Several baseline models produced negative R² values when chlorophyll-a threshold variables were excluded, indicating performance worse than a naïve mean predictor and highlighting the limited explanatory power of physical and meteorological variables alone.
Table 6 shows the top 10 most important variables in the initial feature engineering stage versus the final stage alongside their respective importance.
Statistical Comparison of Machine Learning Models Using Bootstrap Resampling
Bootstrap resampling was applied to the test data subset to evaluate and compare the predictive performance of the ANN, XGBoost, and Lasso models using all available predictor variables, and a reduced predictor set excluding chlorophyll threshold variables. For each bootstrap iteration, RMSE values were computed, generating empirical performance distributions for each model (Figure 1). The analysis reports comprehensive descriptive statistics to summarize the central tendency and variability of model performance. Table 5 presents the descriptive statistics of the bootstrap RMSE distributions for all models and predictor configurations.

Then, pairwise comparisons between models were conducted using Wilcoxon signed-rank tests applied to the bootstrap RMSE distributions. Conventional cross-validation approaches were not employed because the data are structured as a time series, and random or k-fold splitting would violate the temporal dependence among observations.

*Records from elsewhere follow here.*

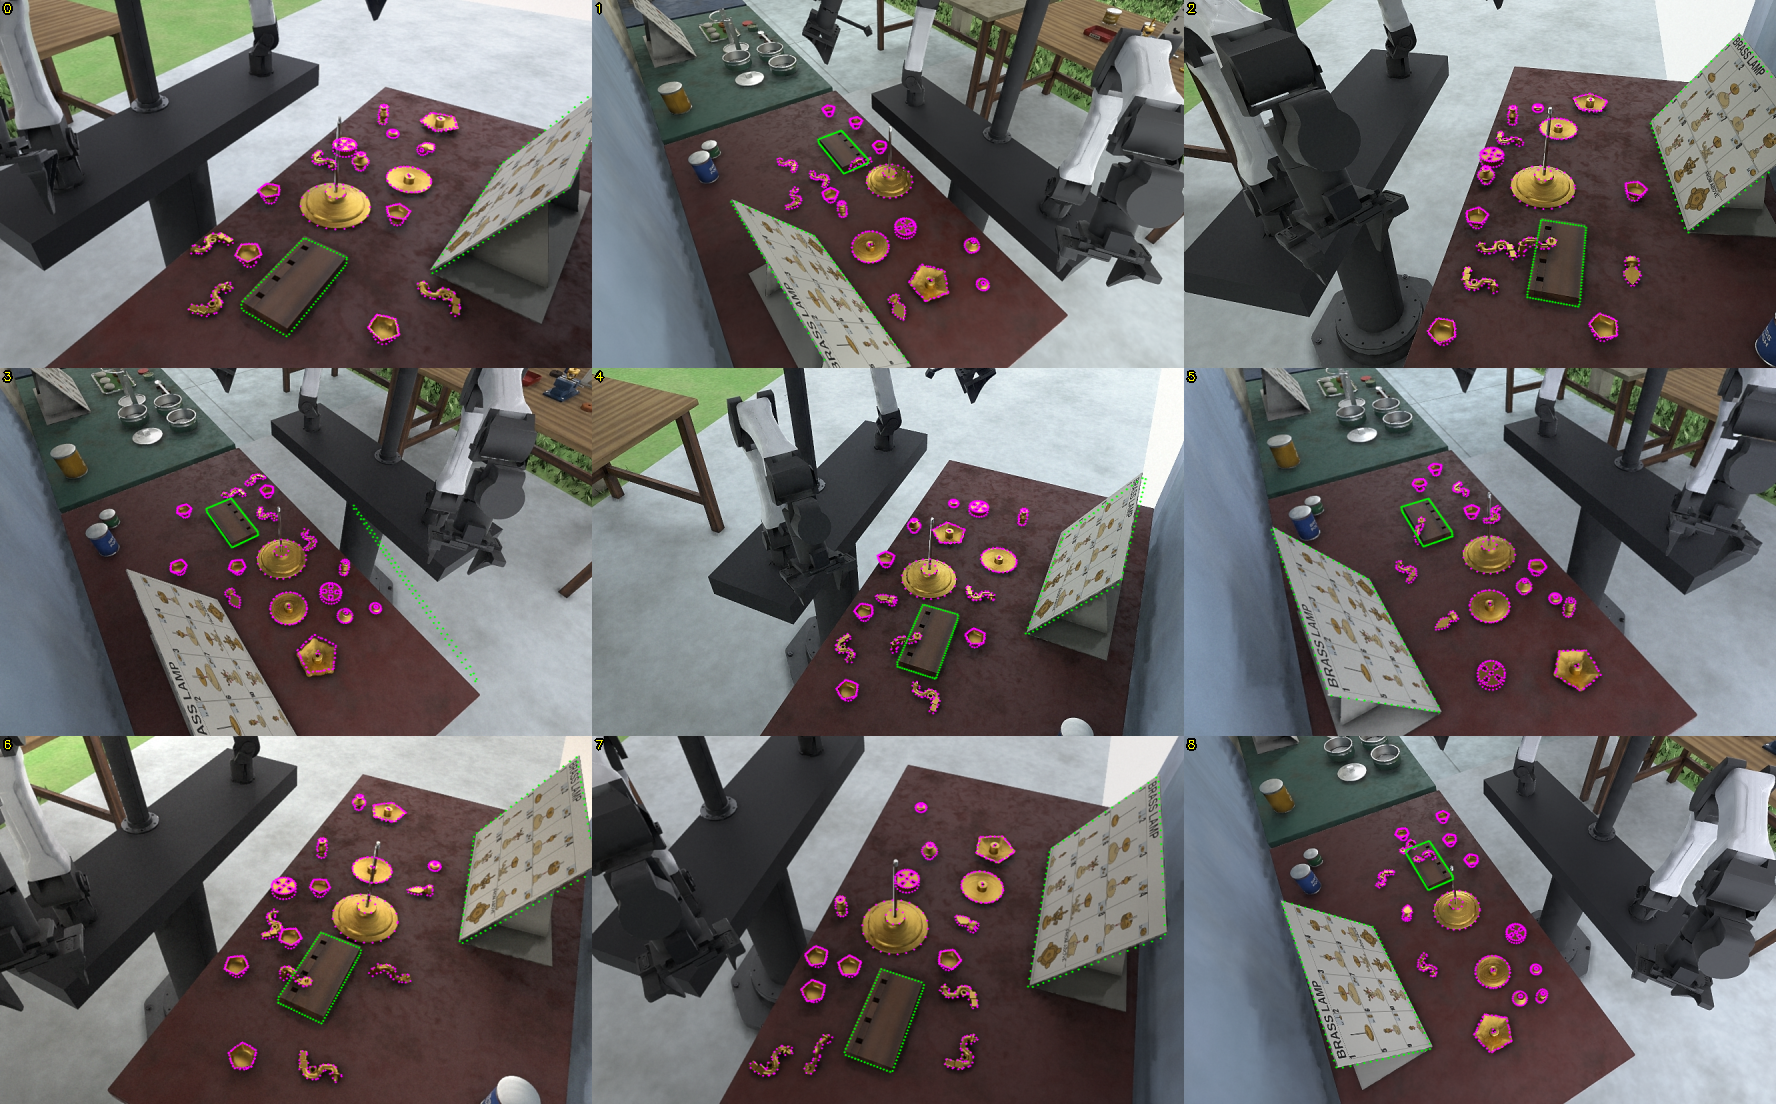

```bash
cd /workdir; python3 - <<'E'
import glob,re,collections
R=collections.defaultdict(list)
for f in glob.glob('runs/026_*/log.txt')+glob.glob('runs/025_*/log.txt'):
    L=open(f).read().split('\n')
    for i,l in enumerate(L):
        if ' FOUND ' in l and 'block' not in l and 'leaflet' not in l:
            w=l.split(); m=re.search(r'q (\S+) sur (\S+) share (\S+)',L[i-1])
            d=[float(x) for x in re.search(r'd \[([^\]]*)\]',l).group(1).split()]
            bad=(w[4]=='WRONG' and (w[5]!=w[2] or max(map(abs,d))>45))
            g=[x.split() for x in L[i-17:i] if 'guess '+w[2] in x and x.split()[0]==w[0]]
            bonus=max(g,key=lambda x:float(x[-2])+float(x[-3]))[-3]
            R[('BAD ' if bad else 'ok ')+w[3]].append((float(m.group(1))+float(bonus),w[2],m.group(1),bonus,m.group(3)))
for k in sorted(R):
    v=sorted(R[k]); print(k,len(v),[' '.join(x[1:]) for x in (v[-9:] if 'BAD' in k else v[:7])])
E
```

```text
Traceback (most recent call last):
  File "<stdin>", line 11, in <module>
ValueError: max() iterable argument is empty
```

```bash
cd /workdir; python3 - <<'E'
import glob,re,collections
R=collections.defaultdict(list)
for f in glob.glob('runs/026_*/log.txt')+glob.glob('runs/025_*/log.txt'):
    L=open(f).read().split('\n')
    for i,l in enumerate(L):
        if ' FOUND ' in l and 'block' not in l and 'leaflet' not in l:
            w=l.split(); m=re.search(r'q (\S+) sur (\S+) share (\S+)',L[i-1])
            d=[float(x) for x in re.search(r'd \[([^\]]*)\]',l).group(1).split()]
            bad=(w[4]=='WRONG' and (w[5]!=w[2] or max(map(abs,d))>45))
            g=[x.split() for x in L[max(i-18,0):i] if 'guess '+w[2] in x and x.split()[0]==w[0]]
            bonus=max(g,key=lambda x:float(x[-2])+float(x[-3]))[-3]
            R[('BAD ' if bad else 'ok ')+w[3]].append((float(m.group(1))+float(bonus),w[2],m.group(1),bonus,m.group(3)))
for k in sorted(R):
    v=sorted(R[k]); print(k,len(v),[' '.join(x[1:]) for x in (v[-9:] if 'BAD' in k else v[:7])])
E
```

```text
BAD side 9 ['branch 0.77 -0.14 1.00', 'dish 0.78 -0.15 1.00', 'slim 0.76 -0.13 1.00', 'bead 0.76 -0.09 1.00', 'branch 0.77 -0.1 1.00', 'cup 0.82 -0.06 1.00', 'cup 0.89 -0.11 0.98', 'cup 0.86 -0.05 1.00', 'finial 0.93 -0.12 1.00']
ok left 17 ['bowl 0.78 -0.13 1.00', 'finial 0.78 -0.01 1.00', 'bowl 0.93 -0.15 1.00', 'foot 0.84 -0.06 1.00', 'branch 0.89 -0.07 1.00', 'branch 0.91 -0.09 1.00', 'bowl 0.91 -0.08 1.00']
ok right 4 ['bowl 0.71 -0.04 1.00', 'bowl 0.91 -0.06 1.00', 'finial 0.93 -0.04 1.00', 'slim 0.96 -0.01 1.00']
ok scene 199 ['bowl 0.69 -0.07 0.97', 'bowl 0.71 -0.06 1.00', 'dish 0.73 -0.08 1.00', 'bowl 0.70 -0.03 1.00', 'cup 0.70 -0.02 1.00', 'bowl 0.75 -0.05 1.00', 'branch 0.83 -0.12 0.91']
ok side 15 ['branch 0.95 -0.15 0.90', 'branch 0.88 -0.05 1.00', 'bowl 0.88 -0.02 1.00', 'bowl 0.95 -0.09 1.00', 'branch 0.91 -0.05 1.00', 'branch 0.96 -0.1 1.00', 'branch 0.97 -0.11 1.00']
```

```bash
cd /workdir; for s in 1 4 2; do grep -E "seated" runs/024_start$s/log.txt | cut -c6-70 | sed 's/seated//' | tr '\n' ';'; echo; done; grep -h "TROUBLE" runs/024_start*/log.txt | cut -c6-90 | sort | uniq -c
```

| Model Version | No Chlorophyll Threshold Variables | All Variables | ||||
| Variable/Model | XGB | Lasso | ANN | XGB | Lasso | ANN |
| N | 1000 | 1000 | 1000 | 1000 | 1000 | 1000 |
| Minimum | 16.64 | 22.36 | 18.89 | 11.06 | 2.92 | 17.08 |
| Maximum | 31.98 | 32.23 | 34.21 | 15.70 | 24.63 | 28.05 |
| Mean | 25.15 | 27.33 | 27.46 | 13.62 | 14.60 | 22.61 |
| Median | 25.26 | 27.29 | 27.53 | 13.59 | 14.59 | 22.60 |
| Std. Dev. | 2.38 | 1.49 | 2.38 | 0.69 | 3.44 | 1.89 |
For the models excluding chlorophyll threshold variables, the Wilcoxon signed-rank tests reveal clear but differentiated performance differences among the three machine learning models. The comparison between XGBoost and ANN yields an extremely small p-value (3.33 x 10-165) with a test statistic of 0.0, indicating a perfectly consistent difference across all paired samples and providing overwhelming evidence that XGBoost outperforms ANN. The XGBoost–Lasso comparison is also highly significant (p=5.24 x 10-95), demonstrating a robust performance advantage for XGBoost, although with greater variability in the paired differences. In contrast, the ANN–Lasso comparison does not reach statistical significance at the 5% level (p=0.0555), suggesting comparable predictive performance between these two models under this predictor configuration. Overall, these results identify XGBoost as clearly superior, while ANN and Lasso exhibit similar performance when chlorophyll threshold variables are excluded.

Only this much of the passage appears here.